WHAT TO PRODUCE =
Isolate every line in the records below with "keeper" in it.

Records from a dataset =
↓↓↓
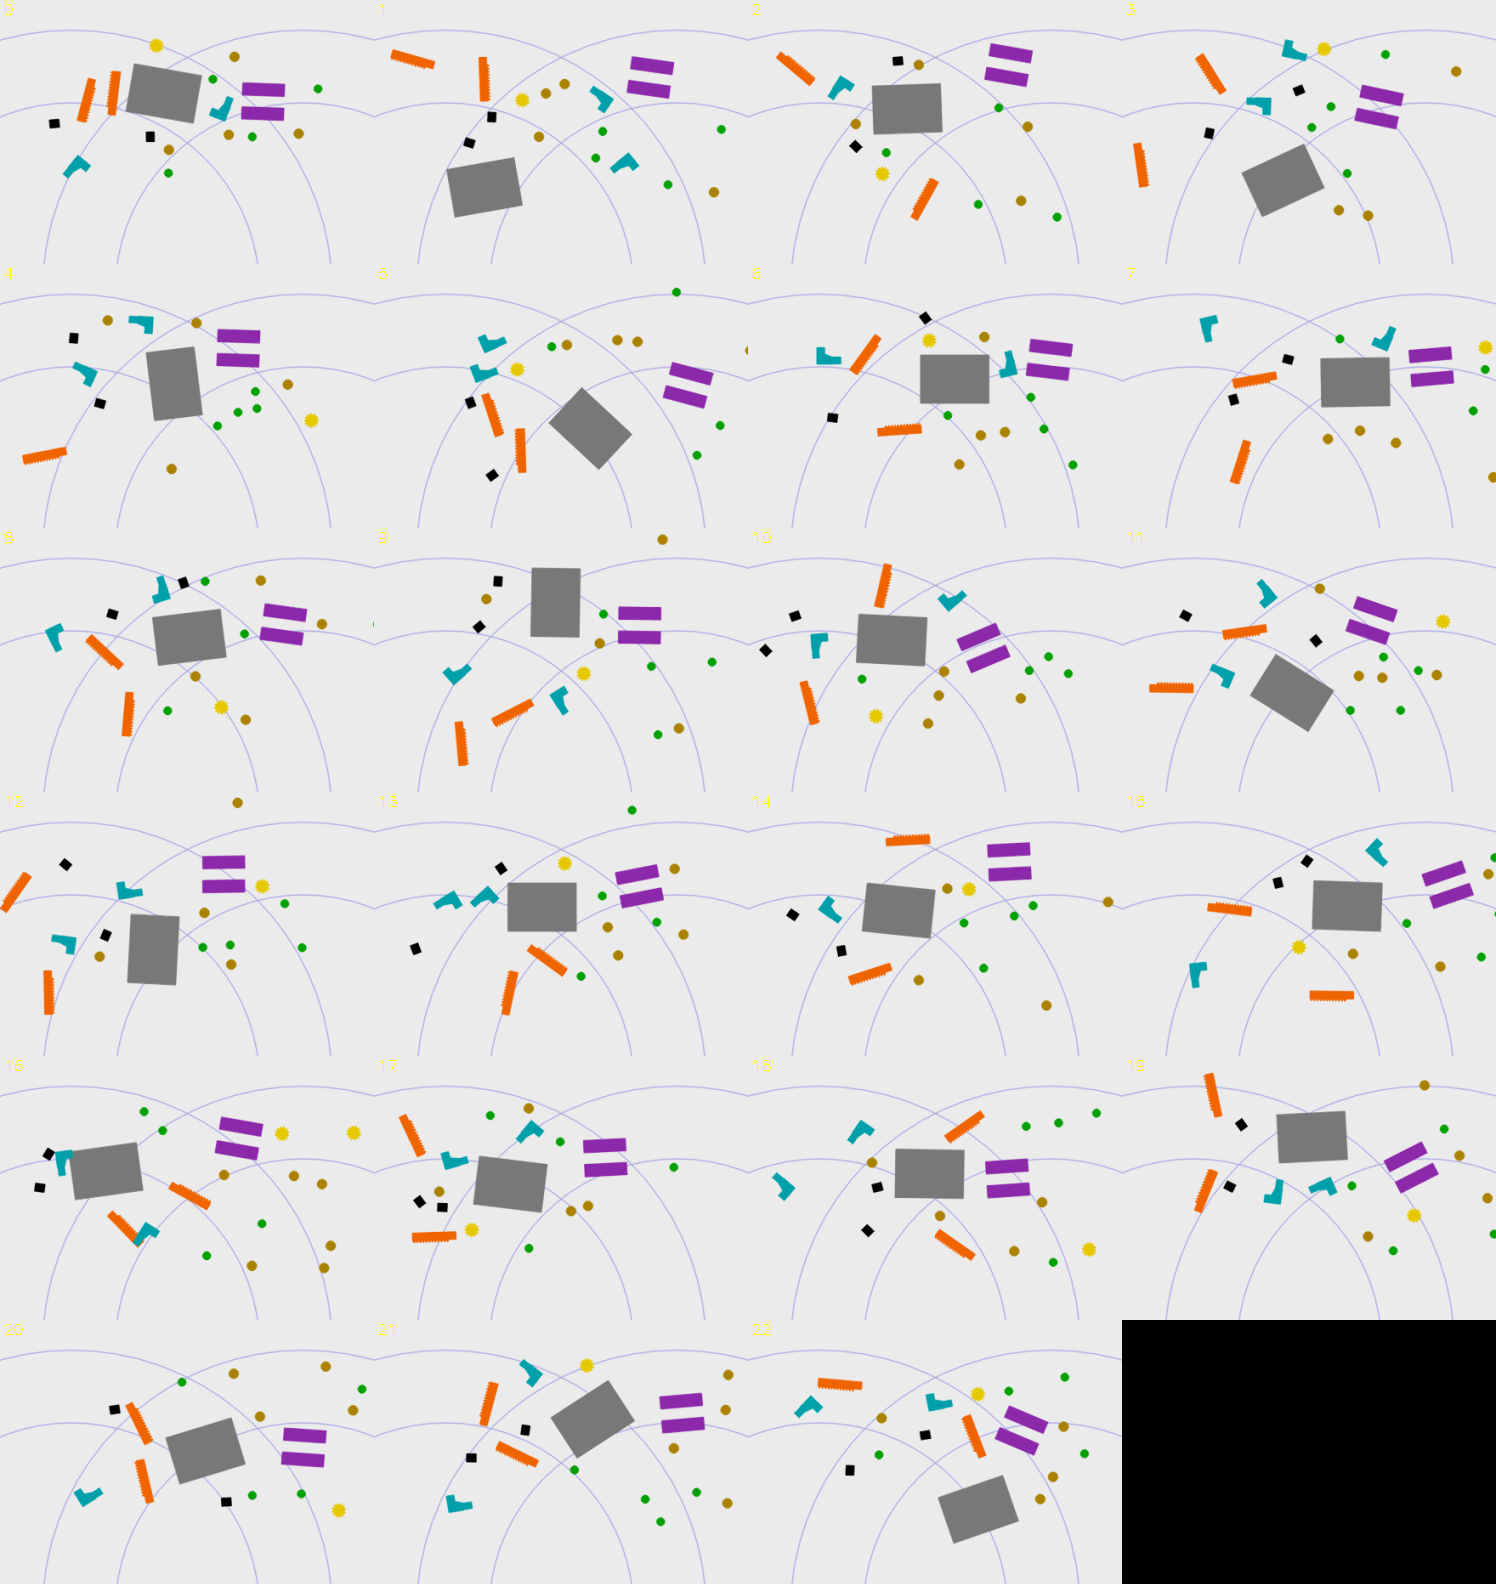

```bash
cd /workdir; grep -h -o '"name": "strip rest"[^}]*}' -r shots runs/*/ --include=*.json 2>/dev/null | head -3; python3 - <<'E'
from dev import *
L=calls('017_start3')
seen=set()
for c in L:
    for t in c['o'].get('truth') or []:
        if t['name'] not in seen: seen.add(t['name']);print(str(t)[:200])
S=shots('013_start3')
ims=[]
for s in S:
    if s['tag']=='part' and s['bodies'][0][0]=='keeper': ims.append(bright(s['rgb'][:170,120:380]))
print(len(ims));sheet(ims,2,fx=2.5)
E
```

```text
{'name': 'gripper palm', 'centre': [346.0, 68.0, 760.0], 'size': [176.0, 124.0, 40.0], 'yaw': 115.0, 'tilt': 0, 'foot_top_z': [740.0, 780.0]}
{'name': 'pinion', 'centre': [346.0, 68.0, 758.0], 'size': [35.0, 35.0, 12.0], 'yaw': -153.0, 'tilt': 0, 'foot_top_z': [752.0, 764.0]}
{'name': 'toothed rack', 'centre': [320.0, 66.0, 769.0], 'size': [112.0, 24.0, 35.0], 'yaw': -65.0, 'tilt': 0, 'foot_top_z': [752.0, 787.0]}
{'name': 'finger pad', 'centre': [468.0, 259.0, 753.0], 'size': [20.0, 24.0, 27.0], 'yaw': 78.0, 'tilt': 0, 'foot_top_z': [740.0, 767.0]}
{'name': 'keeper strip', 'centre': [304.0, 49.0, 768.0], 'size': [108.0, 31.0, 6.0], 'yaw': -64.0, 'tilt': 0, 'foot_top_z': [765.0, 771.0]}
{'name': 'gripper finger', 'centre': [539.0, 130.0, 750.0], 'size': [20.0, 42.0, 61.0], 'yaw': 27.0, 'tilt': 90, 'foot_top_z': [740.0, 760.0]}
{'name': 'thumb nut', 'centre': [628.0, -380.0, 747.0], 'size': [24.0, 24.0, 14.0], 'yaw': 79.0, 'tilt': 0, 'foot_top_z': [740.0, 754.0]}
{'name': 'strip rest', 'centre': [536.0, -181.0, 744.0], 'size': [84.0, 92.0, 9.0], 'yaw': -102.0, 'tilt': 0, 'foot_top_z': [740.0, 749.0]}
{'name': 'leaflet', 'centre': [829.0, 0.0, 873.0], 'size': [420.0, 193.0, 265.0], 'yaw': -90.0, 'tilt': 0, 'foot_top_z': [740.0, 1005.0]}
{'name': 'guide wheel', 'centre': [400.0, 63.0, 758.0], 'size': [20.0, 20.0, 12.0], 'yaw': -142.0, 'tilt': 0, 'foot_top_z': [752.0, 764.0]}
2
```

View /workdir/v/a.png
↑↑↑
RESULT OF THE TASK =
    if s['tag']=='part' and s['bodies'][0][0]=='keeper': ims.append(bright(s['rgb'][:170,120:380]))
{'name': 'keeper strip', 'centre': [304.0, 49.0, 768.0], 'size': [108.0, 31.0, 6.0], 'yaw': -64.0, 'tilt': 0, 'foot_top_z': [765.0, 771.0]}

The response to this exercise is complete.